Spain’s Health Minister, Carolina Darias, yesterday announced that Spain would follow France, Germany, Italy and several other European countries, and suspend the administration of the Oxford/AstroZeneca (AZ) vaccine until the possibility that it may be linked with a handful of cases of pulmonary thrombosis is discounted.
The vaccine will be suspended for 15 days, starting yesterday, and is likely to cause disruption to Spain’s vaccination campaign. Although Spain has not authorised the use of the AZ vaccine for over-55s, it was being widely administered to younger members of the key groups that are being vaccinated so far, such as health and socio-health workers, police and the armed forces.

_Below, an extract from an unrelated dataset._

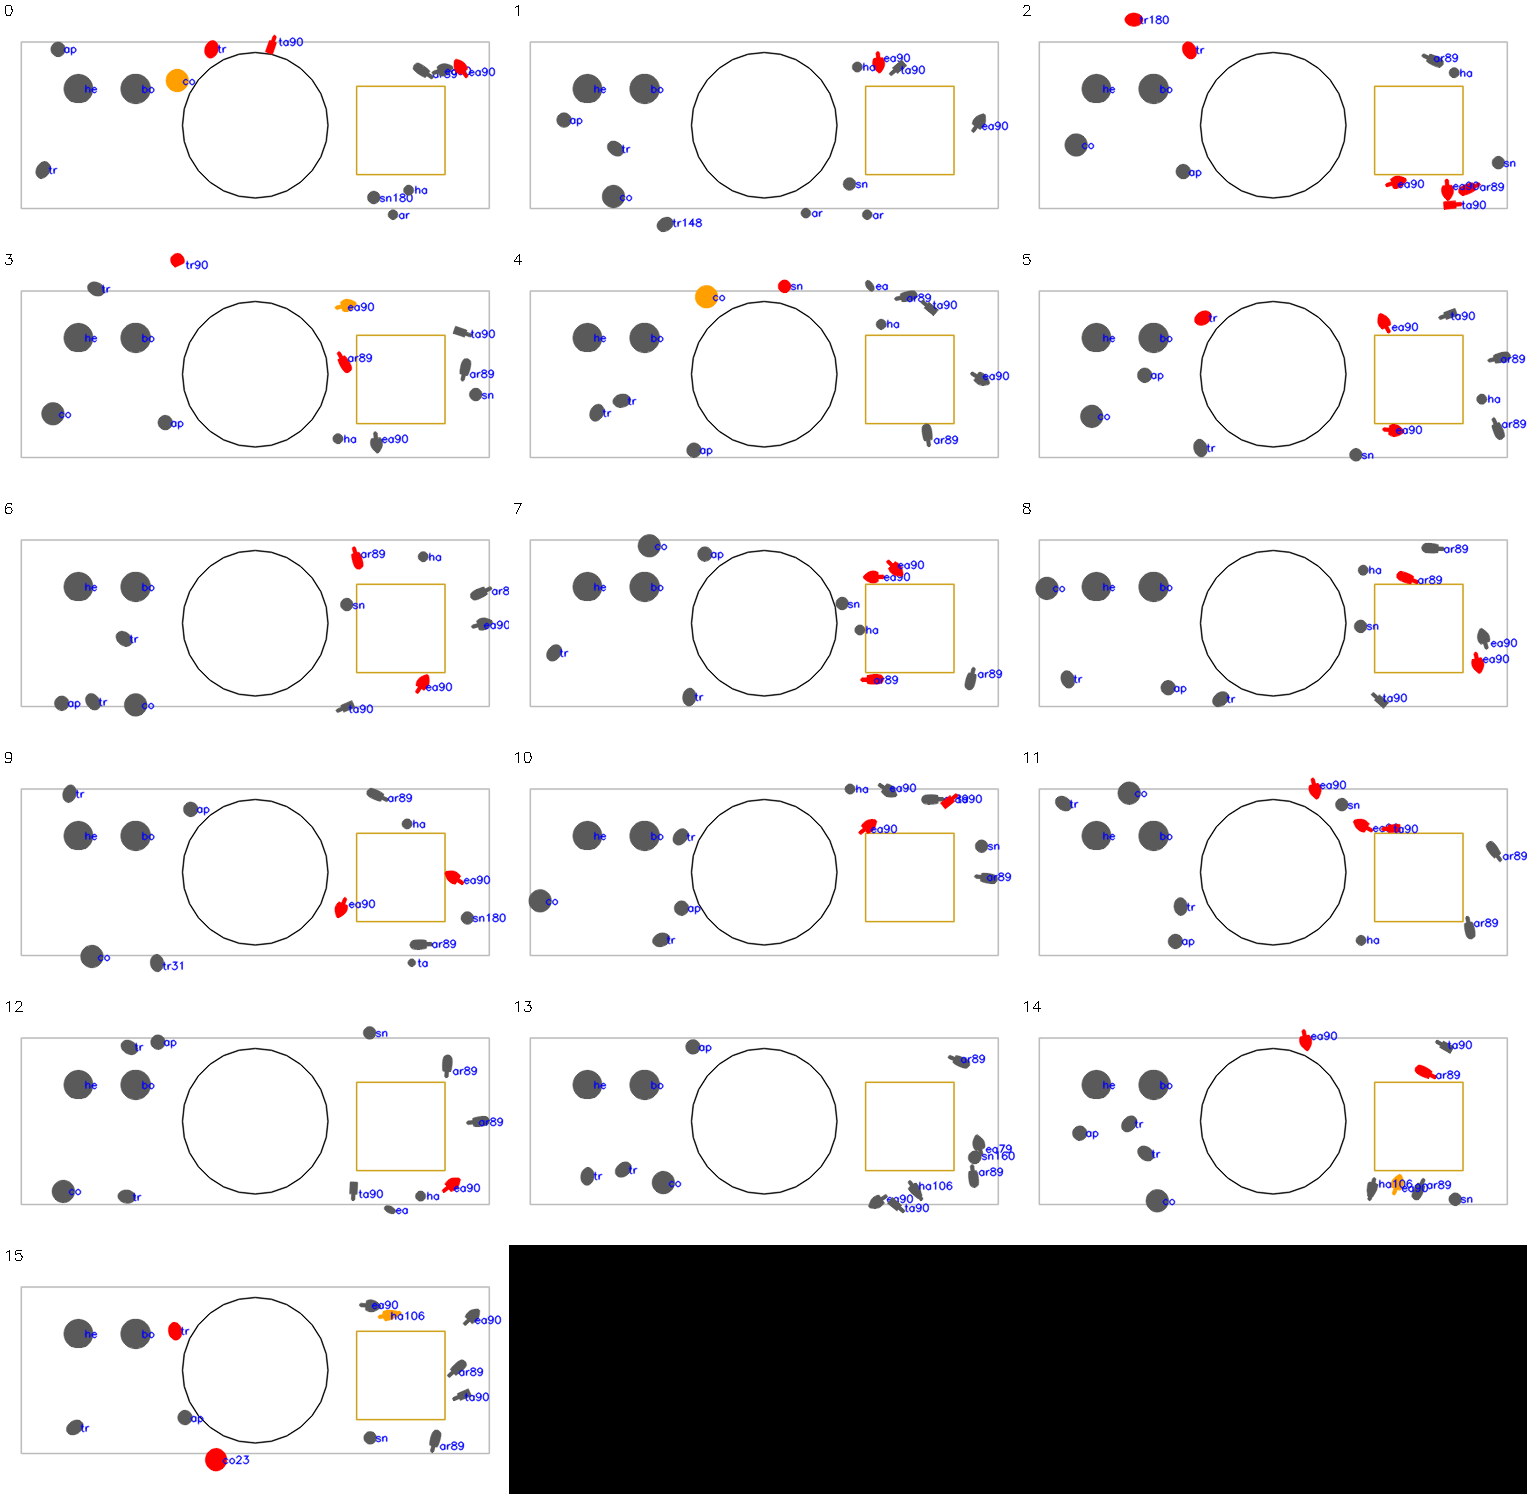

The European Medical Agency (EMA) quickly moved to assure people that “the benefits of the Astrazeneca vaccine outweigh the risks” and stated that the incidence of blood clots in vaccinated people “appears to be no greater than in the general population.” Meanwhile, the UK said that there was no evidence linking thrombosis to the vaccine. Britain’s MHRA will work with the EMA to review any cases of blood clots, but has said that “the evidence available does not suggest that the vaccine is the cause.”
In the UK, 11 million people have received a dose of the AZ vaccine, which was rolled out before Christmas. Later approval by the EMA and controversial supply issues have meant that the total is much lower in Spain, and in the Canaries just over 37,000 people have received the AZ jab (168,000 have received the Pfizer vaccine and over 7,000 the Moderna jab). No cases of thrombosis in vaccine recipients have so far been reported in Spain.
Even if the AZ vaccine is proved to have no links with the cases of thrombosis reported in the Netherlands and Italy, the likelihood is that the suspension will increase public reluctance to receive it. The AZ vaccine has a slightly lower effectiveness rate compared to the Pfizer and Moderna vaccines, and this has already caused widespread refusal in France.